Whether it’s riding fast on the race track or having a rider on an adventure bike doing some very light off-road riding, I believe the marketer is tricking the potential customer into buying or at least dreaming of buying that bike. Some of you could, of course, reply that in the end this is what sells products… and be completely right, in a way.

Simply showing the bare facts was never enough to accentuate the desire to buy a product, and that’s where sales experts came in with their various way of bragging on the exceptional qualities of their goods. Or by seeding a sort of fear in the hearts of the potential customers. Or by showing them how unhappy they are in the absence of product X, or making them feel almost ashamed for not owning product Z… there are countless methods to promote goods and services.
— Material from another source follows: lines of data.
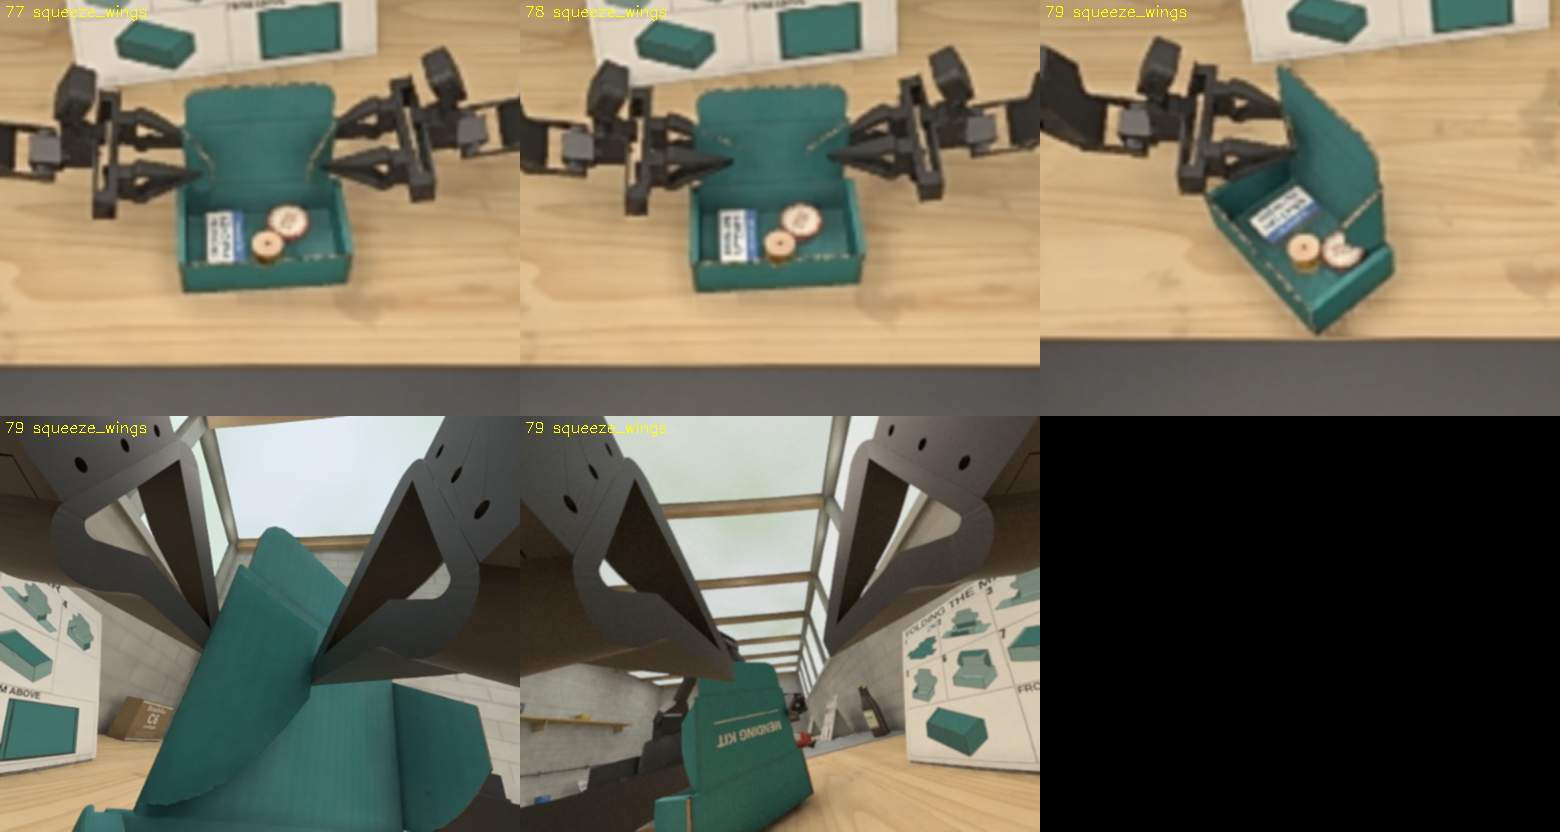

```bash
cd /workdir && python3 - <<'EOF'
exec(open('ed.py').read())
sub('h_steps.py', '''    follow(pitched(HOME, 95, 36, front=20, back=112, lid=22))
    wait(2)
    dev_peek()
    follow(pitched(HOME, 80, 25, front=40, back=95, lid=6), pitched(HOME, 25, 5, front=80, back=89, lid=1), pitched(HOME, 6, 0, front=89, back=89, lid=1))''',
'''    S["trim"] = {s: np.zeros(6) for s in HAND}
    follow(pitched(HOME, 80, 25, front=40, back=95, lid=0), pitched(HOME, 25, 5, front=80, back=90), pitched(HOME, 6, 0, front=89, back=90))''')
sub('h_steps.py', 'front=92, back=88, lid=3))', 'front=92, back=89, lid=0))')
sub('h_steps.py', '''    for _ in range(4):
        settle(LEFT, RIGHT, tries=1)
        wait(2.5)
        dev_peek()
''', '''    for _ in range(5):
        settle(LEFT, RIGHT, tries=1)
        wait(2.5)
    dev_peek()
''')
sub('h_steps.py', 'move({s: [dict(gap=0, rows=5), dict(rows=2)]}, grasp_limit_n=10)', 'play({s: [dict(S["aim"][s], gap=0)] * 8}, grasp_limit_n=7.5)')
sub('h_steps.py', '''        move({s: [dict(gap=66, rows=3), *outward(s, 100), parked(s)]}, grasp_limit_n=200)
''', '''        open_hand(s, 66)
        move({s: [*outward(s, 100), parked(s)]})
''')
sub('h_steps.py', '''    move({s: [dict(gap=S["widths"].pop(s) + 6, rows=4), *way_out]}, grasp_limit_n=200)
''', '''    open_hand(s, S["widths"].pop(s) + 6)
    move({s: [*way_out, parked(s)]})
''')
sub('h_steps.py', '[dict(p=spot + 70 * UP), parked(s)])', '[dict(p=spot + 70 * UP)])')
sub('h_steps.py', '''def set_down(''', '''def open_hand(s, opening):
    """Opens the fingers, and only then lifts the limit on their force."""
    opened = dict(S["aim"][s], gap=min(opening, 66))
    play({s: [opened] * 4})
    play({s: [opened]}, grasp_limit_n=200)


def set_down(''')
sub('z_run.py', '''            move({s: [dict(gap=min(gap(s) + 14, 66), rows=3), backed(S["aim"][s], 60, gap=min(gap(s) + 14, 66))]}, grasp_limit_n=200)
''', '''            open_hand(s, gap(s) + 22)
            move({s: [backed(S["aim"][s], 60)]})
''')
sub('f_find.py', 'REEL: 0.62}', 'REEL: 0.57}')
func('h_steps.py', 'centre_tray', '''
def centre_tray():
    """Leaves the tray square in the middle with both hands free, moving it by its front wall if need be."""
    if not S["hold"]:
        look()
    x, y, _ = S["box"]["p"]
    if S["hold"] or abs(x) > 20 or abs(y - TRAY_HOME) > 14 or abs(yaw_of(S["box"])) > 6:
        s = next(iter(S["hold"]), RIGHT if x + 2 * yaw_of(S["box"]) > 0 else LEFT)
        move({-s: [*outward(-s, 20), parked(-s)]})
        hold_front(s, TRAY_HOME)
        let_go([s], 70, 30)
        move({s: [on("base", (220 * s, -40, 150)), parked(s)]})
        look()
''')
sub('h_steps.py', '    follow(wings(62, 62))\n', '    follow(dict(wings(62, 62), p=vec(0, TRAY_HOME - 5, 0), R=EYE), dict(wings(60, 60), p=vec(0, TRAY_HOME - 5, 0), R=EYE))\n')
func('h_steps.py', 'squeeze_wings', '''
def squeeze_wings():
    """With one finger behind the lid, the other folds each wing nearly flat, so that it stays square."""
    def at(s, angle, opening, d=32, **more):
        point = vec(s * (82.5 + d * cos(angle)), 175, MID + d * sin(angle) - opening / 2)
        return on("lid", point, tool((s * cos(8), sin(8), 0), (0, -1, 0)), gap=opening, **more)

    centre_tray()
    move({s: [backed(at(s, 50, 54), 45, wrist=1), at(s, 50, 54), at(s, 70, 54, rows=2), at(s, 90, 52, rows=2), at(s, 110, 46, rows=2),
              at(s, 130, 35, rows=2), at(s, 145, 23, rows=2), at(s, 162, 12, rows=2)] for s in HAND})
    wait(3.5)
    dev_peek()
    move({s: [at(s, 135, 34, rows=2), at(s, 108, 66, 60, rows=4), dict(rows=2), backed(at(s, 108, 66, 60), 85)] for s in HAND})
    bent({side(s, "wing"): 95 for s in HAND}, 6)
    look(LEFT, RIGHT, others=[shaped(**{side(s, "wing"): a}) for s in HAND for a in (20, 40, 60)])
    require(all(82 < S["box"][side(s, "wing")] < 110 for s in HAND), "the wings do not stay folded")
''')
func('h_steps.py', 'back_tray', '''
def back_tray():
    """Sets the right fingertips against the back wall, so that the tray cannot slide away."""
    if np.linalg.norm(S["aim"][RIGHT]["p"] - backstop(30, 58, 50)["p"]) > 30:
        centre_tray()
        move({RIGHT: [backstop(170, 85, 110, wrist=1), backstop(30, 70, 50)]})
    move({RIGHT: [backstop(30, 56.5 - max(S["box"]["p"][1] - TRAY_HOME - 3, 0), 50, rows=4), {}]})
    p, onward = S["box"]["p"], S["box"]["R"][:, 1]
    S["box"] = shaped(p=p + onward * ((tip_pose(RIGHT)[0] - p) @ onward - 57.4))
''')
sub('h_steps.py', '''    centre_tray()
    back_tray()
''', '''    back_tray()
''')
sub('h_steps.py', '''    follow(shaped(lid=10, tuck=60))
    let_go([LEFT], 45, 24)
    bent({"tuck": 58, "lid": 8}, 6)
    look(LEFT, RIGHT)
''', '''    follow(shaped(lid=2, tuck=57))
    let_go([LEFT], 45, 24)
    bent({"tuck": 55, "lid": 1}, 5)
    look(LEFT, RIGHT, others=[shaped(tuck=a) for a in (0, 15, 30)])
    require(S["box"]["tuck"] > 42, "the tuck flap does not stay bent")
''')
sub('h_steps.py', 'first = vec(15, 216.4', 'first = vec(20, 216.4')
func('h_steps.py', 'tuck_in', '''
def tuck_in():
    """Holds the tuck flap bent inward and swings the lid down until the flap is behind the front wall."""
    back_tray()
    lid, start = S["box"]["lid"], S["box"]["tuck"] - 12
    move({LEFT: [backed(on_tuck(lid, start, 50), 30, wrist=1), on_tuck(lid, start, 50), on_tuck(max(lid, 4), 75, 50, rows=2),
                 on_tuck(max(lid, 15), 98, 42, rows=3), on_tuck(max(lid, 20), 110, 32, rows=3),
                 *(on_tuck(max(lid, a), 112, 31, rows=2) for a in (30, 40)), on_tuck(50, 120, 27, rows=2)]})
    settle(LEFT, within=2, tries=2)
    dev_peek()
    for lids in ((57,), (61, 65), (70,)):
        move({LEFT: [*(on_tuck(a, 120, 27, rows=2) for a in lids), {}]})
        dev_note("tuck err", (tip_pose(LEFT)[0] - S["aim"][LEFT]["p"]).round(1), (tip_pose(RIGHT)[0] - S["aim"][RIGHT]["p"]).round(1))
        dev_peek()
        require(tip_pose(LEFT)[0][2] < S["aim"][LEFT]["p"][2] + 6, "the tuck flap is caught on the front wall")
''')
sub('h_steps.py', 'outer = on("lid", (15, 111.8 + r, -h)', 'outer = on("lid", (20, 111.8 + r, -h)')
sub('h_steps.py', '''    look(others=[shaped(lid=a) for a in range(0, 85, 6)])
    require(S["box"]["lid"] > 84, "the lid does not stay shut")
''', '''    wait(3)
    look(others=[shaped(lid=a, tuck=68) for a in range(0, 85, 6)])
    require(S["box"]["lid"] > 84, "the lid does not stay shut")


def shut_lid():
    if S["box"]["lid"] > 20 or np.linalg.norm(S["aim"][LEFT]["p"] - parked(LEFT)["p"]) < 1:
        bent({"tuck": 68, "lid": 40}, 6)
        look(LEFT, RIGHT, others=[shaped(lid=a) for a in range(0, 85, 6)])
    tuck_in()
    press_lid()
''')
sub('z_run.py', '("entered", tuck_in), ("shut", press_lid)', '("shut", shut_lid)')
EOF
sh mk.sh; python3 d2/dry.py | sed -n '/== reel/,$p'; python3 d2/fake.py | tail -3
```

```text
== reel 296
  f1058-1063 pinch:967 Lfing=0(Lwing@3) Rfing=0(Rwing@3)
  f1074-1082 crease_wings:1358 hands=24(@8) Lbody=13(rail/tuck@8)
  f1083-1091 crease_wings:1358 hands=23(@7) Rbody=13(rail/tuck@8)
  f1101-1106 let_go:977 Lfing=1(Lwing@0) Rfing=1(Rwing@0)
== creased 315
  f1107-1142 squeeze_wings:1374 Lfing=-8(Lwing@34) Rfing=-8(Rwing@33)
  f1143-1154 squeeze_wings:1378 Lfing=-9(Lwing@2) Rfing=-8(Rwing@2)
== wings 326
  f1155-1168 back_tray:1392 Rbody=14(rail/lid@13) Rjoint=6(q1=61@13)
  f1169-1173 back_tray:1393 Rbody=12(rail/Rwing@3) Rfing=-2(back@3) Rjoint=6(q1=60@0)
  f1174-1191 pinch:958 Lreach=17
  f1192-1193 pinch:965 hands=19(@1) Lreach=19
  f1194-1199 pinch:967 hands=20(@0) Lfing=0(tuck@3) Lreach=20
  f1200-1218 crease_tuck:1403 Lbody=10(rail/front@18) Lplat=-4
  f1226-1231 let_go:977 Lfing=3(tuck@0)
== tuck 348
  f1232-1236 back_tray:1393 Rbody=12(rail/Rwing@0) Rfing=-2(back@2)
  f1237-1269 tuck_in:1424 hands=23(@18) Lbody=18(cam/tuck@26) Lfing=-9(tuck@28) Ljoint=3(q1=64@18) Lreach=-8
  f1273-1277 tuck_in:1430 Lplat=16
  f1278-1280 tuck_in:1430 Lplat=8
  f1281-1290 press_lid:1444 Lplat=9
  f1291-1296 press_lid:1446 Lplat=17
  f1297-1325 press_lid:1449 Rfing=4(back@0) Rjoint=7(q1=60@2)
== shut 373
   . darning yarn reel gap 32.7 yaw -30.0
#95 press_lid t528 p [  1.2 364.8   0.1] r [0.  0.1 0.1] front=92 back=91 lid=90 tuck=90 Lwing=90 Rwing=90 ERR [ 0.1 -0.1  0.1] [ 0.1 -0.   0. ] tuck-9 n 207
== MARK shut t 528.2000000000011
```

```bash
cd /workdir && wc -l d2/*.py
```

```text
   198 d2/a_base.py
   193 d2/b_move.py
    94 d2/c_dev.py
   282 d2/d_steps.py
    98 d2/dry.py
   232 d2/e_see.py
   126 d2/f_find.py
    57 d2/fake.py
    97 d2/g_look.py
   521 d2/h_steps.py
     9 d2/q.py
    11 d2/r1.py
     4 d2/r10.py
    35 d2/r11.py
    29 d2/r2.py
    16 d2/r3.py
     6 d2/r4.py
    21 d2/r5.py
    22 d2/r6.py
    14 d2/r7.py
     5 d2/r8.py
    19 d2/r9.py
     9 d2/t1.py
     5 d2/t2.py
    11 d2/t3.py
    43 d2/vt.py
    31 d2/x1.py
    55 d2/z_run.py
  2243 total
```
Well, when it comes to motorcycles, neither fear or shame can be used. Instead, pride and an overhyped sense of “courage” are the main “weapons.” A manufacturer would not sell too many sport bikes by advertising how hard and dangerous riding at 200 mph on the trace track is. And BMW, since I mentioned the R1200GS, will not be too successful in selling bikes adventure bikes by the tens of thousands in case showing top-skilled riders struggling on merciless muddy and rock trails would be all there was to their commercials.

Instead, the smart marketing guys show the easy side of things and introduce what I would call the “true motorcycling” as a much easier and casual thing. In way, the basic purpose of riding a bike for pleasure is altered and perverted. It matters little for the marketer that there is a huge difference between having Nicky Hayden shooting a commercial for the Ducati Hypermotard and only few other riders can do what he does on the bike.
Showing how easy it is for him should be a good incentive for the future customer. In fact, it’s no longer about the riding itself and what a guy must learn until reaching that point: it’s about the fact the buying the bike gets you one step closer to the dream. Marketers know that such a way of putting things has good odds to pluck the right string and there they go.

Likewise, with the R1200GS: why not showing the potential customers how neat life can be aboard the bike? Leaving the everyday asphalt behind and venturing on some back roads, crossing a shallow stream and doing it in style and with all the comfort and reassuring feeling the bike brings with it. For the urban customer, often working very hard and barely having time for the small pleasures in life – among which, some off-the-beaten-track riding is to be counted – imagining himself far from the city noise and the highway clutter, almost floating under the forest canopy may look like heaven. And the bike is the vector. So he should get one.

Again, there’s nothing wrong with that: a maker must find a way to sell its products. The trick is that nobody seems to value showing things closer to what they really are. Riding light trails is in fact the really easy thing, and almost any bike would do. But why create more machines and sell them cheaper to people looking for the basic things, when you can simply work around the problem and find a way to advertise the big, expensive ones as the right beast for that casual job?

Fortunately, not all the industry is following this path, and manufacturers such as Honda or Yamaha are delivering bikes of all displacements and selling them at pretty much anything between “cheap” and
“I’ll never afford it,” simply because they understand that not all the customers are all under the spell of BMW’s or Harley’s unquestionable mojo.

When motorcyclists start riding the way marketers, of whom some have no clue on what bikes are about, want them to, I’d say that “good-old true riding” gave way to marketing. Still, there is hope after all, because every day I meet people still riding in respect for their machines, instead of their price, in fear of the dangers which may befall them and who know riding was never easy. Nor was it a thing for everybody.